During my yoga teacher training, we actually had to label and personify our balancing belief into a "I am..." statement - a positive core belief we can use when a limiting one is consuming you. For me it had to be something that is the opposite of feeling unimportant and unsafe, that when saying it, it actually shifts the way you feel, to move you back into a space of balance. I remember work shopping this in front of 100 people on a retreat (ps. Public speaking is also massive nightmare of mine! I literately can't get words out because my body is shaking so much.) When I was ask to personify it I said 'Whale', there were quite a few laughs! I guess it is pretty random!! But when I added majestic to it and put it in a “I am” statement, this is when people could visualise what I could about the harmony a whale has, and it was the first time in my life that I physically felt myself calm down while standing up in front of so many people with a mic, i could breathe and I could talk. This was a massive break though and where my mantra that ‘I am a Majestic Whale’ was born. Whales aren’t scared, they are giants of the ocean but they also don’t need to create fear to feel safe and in charge, they just be. This process has since become my fourth method for managing my anxiety in those real pinch point moments.


I had always thought of anxiety as a feeling that then causes a physical response (the knots in my tummy, the weight, struggling to breathe, in ability to eat and sleep, etc), until I learnt about the Power Pose. I had no idea that our body also works the other way around in this context - what we do physically changes our hormone levels. That I could lower my cortisol by how I hold my body regardless of whats going on in my mind and how much i disbelieve it. Its been a fantastic tool I use for any kind of public speaking, I have a separate post about it here if you want to dive into it:



Lastly, I have build a list of things I need to avoid - things that I know time and time again worsen how I feel with no upside. When I was young, it was doing what I knew was the 'wrong thing' the anxiety that would consume me about being caught or being in trouble was paralyzing. So lucky for my parents I was a pretty tame teen! Drinking was a big one, while the night that I am out and drunk would be so fun, the many days following it was really hard to handle. So for about that last 10 years I don't get drunk any more, an odd social drink here and there feels fine, but I am done with getting drunk. It destroys my mental health and I have chosen to protect it.

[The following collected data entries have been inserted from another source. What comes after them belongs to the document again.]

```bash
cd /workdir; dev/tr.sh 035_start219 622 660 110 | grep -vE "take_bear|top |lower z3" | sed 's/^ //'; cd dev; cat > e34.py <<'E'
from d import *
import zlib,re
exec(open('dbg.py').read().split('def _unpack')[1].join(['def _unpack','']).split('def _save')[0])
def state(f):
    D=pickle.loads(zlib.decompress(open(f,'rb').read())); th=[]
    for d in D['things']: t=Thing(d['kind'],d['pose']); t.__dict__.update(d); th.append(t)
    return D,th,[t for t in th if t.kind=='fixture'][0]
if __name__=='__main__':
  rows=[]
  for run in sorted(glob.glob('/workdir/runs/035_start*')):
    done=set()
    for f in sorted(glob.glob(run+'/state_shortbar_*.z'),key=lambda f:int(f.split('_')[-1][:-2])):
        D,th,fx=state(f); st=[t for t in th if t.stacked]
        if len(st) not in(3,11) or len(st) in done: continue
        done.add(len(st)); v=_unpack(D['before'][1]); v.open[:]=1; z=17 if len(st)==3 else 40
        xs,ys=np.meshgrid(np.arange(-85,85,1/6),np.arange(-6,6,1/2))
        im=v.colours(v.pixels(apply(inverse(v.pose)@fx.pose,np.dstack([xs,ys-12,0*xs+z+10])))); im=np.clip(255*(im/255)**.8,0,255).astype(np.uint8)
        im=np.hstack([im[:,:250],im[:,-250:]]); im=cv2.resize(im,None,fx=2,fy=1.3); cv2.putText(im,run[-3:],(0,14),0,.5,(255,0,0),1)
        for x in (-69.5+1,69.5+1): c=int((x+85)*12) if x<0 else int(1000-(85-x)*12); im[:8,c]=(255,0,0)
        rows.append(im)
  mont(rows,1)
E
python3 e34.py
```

I am sure as time goes on I will find other ways to manage it, and in no way am I fixed. I guess the point of sharing this is that when I was young no one even used the word anxiety let alone were there people opening talking about it and sharing ideas and tools to manage it. Of course a lot has changed since the early 90s and it's almost cool to say you have anxiety, but sadly I mostly see if from a medicated point of view - which I understand can be a good tool, but there is also a lot more that you can do as well or in-conjunction with it. So I wanted to share this to give insight to what anxiety can look like for people on the outside who might know or care for someone with it. As for people living with it, maybe one of my strategies resonates with you, or sparks an idea for you. I think strategies for managing anxiety are pretty personalised, so what you really need to set your focus on is what you are doing and what is happening around you in the moments you feel better and find relief, then acknowledge it as a tool and build on it, so your brain knows it's a hard wired option to turn to when you aren't coping.


I encourage you to come face to face with whatever holds you back and start to work on ways of learning to cope and manage it.